Long-term, approaching life-time, studies in rodents were viewed as a way to identify chemicals that had the potential to be carcinogenic to humans. A historical review of the rodent bioassay indicates that while several long-term bioassays were conducted in the 1930s, guidelines did not appear until the 1950s and it was not until the late 1960s that cancer bioassays as we know them today really began.5 At that time the National Cancer Institute (NCI) was charged with evaluating the potential of a rather large number of chemicals for carcinogenic activity.5 The NCI developed guidelines which were published in 1976.6 Chemicals were considered to be either carcinogens or noncarcinogens.7 Chronic rodent bioassay testing became more formalized with the development of the National Toxicology Program in 1984, the Food and Drug Administration's guidelines (referred to as the “Red Book”) in 1982 and revised in 1993, and the Environmental Protection Agency in 1987 and the Organization for Economic Cooperation and Development.5
Virtually all of the chemicals tested early-on in the bioassay were DNA-reactive electrophiles, or capable of being metabolized to a DNA-reactive (electrophilic) metabolite, able to form covalent adducts with DNA and referred to as genotoxic chemicals.8 A DNA adduct is not a mutation; however, it can be a substrate for mutagenesis depending upon the degree to which it is capable of causing miss-pairing of DNA-bases, the capacity for DNA repair and rate of cell proliferation.
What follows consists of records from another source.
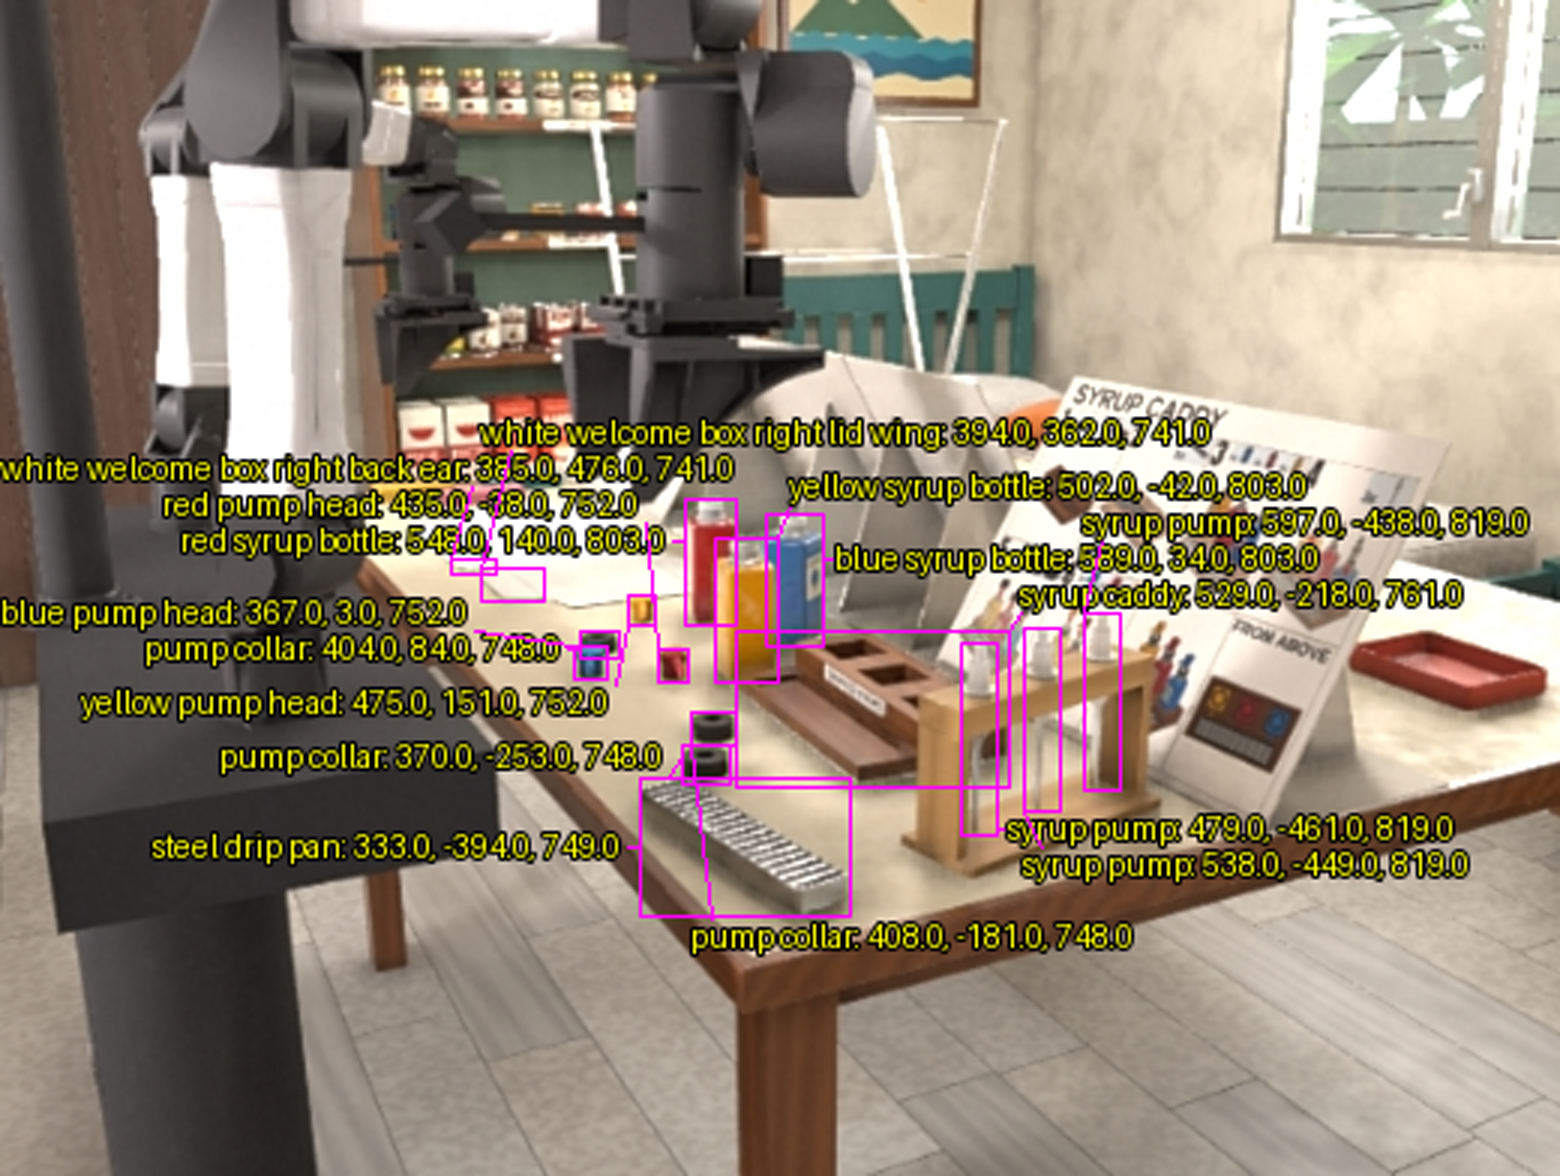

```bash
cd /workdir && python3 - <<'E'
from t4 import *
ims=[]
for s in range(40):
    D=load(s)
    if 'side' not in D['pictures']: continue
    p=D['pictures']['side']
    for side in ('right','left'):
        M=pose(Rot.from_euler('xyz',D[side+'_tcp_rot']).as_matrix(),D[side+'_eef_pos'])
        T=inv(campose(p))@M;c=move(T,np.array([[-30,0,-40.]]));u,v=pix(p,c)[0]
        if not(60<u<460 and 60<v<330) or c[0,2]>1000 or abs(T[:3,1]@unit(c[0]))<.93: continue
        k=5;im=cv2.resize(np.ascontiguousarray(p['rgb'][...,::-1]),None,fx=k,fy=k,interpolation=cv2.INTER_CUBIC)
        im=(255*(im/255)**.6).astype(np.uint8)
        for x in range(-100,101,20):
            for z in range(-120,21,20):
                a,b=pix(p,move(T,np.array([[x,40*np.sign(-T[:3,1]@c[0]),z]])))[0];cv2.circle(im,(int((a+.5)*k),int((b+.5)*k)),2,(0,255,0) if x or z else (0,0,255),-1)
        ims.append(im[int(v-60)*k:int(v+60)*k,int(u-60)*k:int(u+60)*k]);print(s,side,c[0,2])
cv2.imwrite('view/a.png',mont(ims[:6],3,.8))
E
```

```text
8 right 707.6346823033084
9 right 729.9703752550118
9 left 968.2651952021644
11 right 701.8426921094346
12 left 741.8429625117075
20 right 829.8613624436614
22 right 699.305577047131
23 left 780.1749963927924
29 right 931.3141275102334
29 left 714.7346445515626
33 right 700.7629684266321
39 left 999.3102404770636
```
The belief that mutagenesis is the basis for carcinogenesis was enhanced when Bruce Ames and colleagues developed a bacteria-based assay for mutagens, showed that a number of carcinogens tested positive in this assay and proclaimed that “carcinogens are mutagens”.9 However, by the mid 1990s it became quite clear that the notion that all carcinogens are mutagens is overly simplistic since numerous non-mutagens were testing positive in the bioassay, e.g., saccharin, 1,1′-(2,2,2-trichloroethane-1,1-diyl)bis(4-chlorobenzene) (DDT), 2,3,7,8-tetrachlorodibenzodioxin (TCDD) and d-limonene.10 The first, highly attractive, proposed mechanism underlying carcinogenesis which explains how non-genotoxic chemicals, e.g., non-mutagens, can cause cancer was put forth by Cohen and Ellwein in 1991.11 These investigators hypothesized that chemicals which increased cell proliferation (either by acting as mitogens or causing necrosis leading to compensatory hyperplasia) could cause cancer in a secondary fashion due to errors in DNA replication (DNA polymerase is not 100% accurate) leading to accumulation of critical mutations. The practical significance here is that if the dose of the chemical in question is kept below that which leads to increased cell proliferation cancer is not expected to arise, e.g., the chemical exhibits a threshold.11
Additionally, altered epigenetic parameters leading to aberrant gene expression that can facilitate the transformation of a normal cell into a frank malignancy is another mechanism underlying carcinogenesis which is not, necessarily, based on mutagenesis.12–15
Assumptions underlying the use of the bioassay are not valid
The use of the rodent bioassay as a predictor of the ability of the chemical in question to cause cancer in humans is based on two assumptions, which should be questioned: (1) the animal model result is relevant to humans (interspecies extrapolation); and (2) the tumor response at doses used in animal models are relevant to human exposure levels (dose extrapolation).16 The validity of these assumptions for the two-year bioassay had been based on the tumor response for potent DNA reactive carcinogens. However, for non-genotoxic chemicals, one or both of these assumptions have been demonstrated to be incorrect.17 The use of a linear no threshold (LNT) assumption for carcinogens appears to have its basis in radiation genetics and recent, in-depth reviews provide convincing evidence that this conjecture is not valid.18,19
The National Toxicology Program (NTP) Board of Scientific Counselors reviewed the NTP in 1992.20 There were three working groups and the report of the Carcinogenesis Working Group formed the basis of a subsequent publication.21 An aspect of the use of bioassay results which drew particular attention was the implicit assumptions that underlie a linear extrapolation from doses in the vicinity of the highest dose used (the maximum tolerated dose (MTD)): (1) pharmacokinetics are not dose-dependent; (2) the dose–response relationship is linear; (3) DNA repair is not dependent on dose; (4) response is not dependent on age; and (5) the test doses need not bear a relationship to human exposure (e.g., there is no need to employ doses which are in the vicinity of anticipated human exposure). These assumptions were evaluated in a critical manner. The Board concluded that “the implicit assumptions underlying extrapolation from the MTD … do not appear to be valid”.20,21 Thus, it is wrong to place mathematics in front of biology, the biology should drive the mathematics.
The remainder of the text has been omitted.